Она метнулась на него, растопырив пальцы, но он уже был готов. Схватил ее за руки выше локтей, развернул к себе спиной. Наручники, позаимствованные у Бориса, защелкнулись на трясущихся запястьях. Она упала на пол, забилась в истерике. Распахнулась дверь, ворвались, крича и плача, родители. В прихожей зазвенел звонок. В середине своей обличительной речи Турецкий воспользовался "горячей" клавишей на телефоне. Позже выяснилось, что Борис, дабы перестраховаться, вызвал "скорую помощь"…

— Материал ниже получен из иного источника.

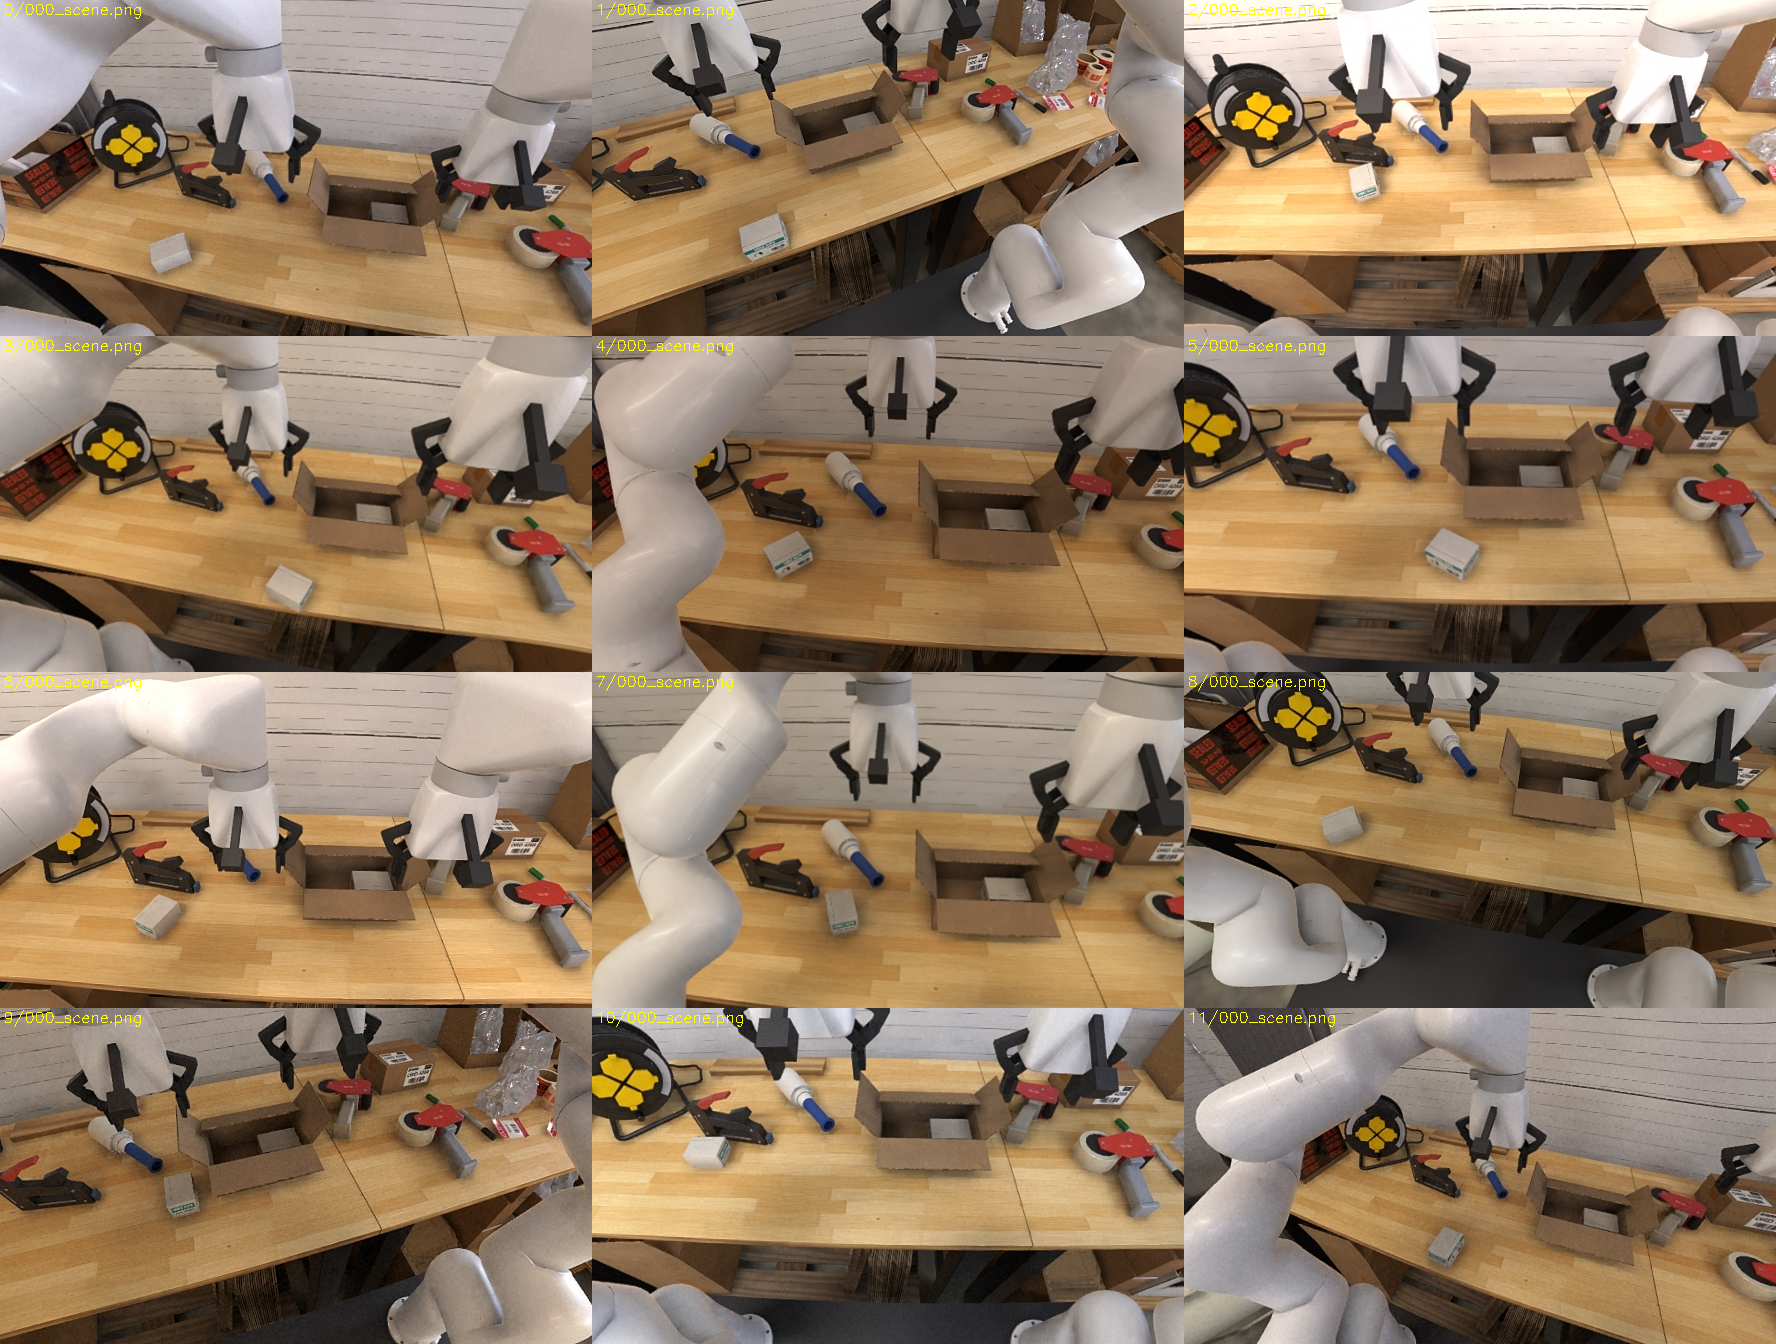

Все это было грустно, стыдно, некрасиво. Увезли преступницу, страдающую душевной болезнью, плакали на кухне безутешные родители, мялся на лестничной площадке растерянный Борис.

- Зачем вы это сделали? - закрыв лицо руками, шептала мать Евгении.

- Как вам не стыдно? - бормотал отец. - Разве вы не видите, что она больна?